I looked at him. I have not known you to be merciful, Z.
It is not mercy. A toss of his head had the sun glinting off his red scales. I brought my flames. Summoned them. My dragon would not allow her death.
Our dragons were not separate from us. We were the same, and yet we weren’t. The part of our minds that was dragon was old and submitted to instincts we long ago lost the ability to understand. And if our dragon decided something, there was no overriding it.
Smoke billowed from Endre’s mouth, and he flew a bit ahead of us, taking a turn breaking the air. Craisos and Gleira might pursue us with the intent to win her back.
That would have happened regardless, I pointed out. Neither Gleira nor Craisos would have let the insult of her death stand. No matter what, we were ordered to take action that would start a conflict.
Even Endre couldn’t argue with that.
Do you have a plan? Endre finally asked.
Zovai blew out a harsh breath. No, he admitted. I don’t. And I know that’s not good enough. But I could not let her die.
Something went still in my chest at the way he phrased it. Not that he couldn’t kill her, but that he couldn’t let her die.
We flew, arrowing for the southern side of the Bowl and the mountains that stood there. Well within dragon territory, still, though not the favored part of it. I nearly snorted. Not that the three of us were particularly favored.
If I were honest with myself, the mountains we raced for felt far more like home than the city nestled in the middle of rolling green hills and misty lakes. Even if it wasn’t our home on the eastern coast. The harshness of the peaks and the warmth of our smaller cities appealed to me more. The views and comforts of our true home called to me like nothing ever would.
We hadn’t been there in years.
Something in me settled, comforted that we weren’t returning to Doro Eche right away. I didn’t know how much time we would have, but I chose to be grateful for Zovai’s actions, however misguided they were, and whatever consequences would follow.
Regardless, once we reached our destination, Zovai may not have a choice. If we had to bind him to the ground in order to kill her, we would do it. What was one woman in the face of the world?
Her name, Zovai said into the silence as the sun began to sink. Her name is Katalena.
CHAPTER NINE
________
KATALENA
I’d never been so cold.
After the joy of flying and freedom wore off, I was reminded there is a reason humans do not fly. The wind whipping through the fabric of my dress was like ice. The only heat I felt was from the dragon’s claws holding me up, and Varí, still clinging to my undergarments for dear life.
I hoped he wasn’t too frightened, given he knew how to fly, and these were his kind. I hoped, too, that they’d be kind to him once we got where we were going. Even if they decided I wasn’t worth keeping alive, Varí would have a much happier life living freely among the dragons than scraping through trash in Rensara.
Holding my hands over him kept my fingers warm. The only other thing I could do was hold on and pray I wouldn’t freeze before we landed and listen to the occasional roar from above.
My skin was beginning to match the color of my ruined dress.
I couldn’t help the thoughts that strayed back to the gardens at the palace. Was my father alive? Did Prince Andaros survive? Helena? King Edwan?

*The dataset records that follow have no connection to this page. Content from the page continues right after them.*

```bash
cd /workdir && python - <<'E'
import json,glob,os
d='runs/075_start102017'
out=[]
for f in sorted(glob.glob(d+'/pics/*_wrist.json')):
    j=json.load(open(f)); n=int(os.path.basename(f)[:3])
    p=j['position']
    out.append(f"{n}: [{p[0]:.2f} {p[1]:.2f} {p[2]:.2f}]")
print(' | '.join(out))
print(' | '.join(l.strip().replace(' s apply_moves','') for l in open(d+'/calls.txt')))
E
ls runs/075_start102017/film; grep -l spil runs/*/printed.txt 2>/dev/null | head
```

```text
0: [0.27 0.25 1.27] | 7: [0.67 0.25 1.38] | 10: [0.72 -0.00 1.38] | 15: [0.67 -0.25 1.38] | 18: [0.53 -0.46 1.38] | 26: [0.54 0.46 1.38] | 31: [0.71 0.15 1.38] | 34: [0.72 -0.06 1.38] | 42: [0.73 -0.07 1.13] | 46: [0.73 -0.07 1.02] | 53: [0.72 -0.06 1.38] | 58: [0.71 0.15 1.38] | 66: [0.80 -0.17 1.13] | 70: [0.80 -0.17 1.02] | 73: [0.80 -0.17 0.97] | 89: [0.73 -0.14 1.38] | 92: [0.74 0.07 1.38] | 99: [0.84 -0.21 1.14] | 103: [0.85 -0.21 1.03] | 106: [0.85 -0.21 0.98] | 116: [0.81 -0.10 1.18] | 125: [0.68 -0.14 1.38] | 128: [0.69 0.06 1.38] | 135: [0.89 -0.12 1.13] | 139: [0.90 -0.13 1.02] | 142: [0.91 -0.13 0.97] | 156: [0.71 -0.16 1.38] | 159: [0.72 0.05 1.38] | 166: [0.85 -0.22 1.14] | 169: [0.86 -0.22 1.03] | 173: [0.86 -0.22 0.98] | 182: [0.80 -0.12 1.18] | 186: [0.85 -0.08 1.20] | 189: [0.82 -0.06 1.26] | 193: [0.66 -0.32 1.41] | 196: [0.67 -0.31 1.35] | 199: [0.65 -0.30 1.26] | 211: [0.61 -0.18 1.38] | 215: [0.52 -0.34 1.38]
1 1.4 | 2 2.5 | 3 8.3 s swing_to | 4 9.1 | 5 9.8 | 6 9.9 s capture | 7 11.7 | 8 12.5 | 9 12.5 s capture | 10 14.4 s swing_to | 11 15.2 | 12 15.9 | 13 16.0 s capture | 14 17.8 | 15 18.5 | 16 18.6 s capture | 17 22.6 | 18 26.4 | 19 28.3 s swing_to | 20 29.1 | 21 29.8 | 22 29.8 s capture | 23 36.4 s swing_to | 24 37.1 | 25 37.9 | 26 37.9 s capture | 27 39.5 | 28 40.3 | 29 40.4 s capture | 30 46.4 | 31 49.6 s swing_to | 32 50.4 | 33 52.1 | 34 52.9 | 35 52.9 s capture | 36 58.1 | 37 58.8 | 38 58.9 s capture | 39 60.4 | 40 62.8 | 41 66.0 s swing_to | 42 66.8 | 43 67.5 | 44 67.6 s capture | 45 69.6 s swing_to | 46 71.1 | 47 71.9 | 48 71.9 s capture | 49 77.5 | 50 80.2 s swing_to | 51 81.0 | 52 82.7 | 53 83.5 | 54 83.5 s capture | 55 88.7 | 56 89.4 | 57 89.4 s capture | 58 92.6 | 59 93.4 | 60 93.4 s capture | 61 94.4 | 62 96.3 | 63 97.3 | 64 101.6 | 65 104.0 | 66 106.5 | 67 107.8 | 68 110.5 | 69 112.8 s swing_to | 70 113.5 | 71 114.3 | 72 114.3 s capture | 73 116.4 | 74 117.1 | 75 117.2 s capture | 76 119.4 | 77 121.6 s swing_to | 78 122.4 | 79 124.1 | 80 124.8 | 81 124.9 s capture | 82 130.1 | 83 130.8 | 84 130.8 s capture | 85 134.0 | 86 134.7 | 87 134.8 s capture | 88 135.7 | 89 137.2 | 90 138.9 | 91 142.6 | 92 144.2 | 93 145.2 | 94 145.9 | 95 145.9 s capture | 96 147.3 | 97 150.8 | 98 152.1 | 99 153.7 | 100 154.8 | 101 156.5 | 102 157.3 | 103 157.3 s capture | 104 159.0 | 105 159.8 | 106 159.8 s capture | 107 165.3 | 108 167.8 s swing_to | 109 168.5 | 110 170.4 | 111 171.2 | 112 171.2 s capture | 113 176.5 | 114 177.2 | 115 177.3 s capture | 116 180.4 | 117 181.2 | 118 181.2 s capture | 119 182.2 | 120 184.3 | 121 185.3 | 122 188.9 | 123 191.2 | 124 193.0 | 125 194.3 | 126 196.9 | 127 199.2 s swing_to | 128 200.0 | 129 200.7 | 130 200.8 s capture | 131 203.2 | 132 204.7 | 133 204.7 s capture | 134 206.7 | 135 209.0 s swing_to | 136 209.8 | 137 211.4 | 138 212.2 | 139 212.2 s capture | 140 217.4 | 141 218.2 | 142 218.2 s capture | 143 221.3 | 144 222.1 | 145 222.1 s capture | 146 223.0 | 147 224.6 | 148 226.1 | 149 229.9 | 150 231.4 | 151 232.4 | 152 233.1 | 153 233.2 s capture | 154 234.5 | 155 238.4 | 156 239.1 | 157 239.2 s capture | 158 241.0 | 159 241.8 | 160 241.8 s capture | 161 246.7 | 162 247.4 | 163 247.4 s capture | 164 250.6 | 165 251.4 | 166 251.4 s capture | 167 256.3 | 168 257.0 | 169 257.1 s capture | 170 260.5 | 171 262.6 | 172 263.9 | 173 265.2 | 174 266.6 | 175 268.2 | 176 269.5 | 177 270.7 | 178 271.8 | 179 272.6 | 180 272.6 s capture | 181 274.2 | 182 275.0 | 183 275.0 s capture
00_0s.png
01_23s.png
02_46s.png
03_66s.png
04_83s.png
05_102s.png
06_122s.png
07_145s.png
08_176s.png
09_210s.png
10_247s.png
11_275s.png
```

There would be no mourning in my heart for the prince if he succumbed to his injuries. But I hoped my friend was safe. At least now she wouldn’t be bound for Craisos.
The sun sank in the sky, and I moved to shove my hands inside my dress against my own skin to keep them warm. Varí helped the one on my right side, blowing his hot breath on my fingers.
I didn’t have enough of a voice for him to hear me, if he would even be able to over the rush of wind and the thunder of wings.
We flew into darkness, and I opened my eyes.
Not darkness, but shadow. The setting sun cast long shadows over the mountains we approached, though I had no idea where we were. We could be anywhere by now, but we were far away from home, and a little piece of me reveled in it.
I’d been mere minutes away from shackles that would have bound me in one place for life. Even if I were freezing and going to die, at least here I’d seen something.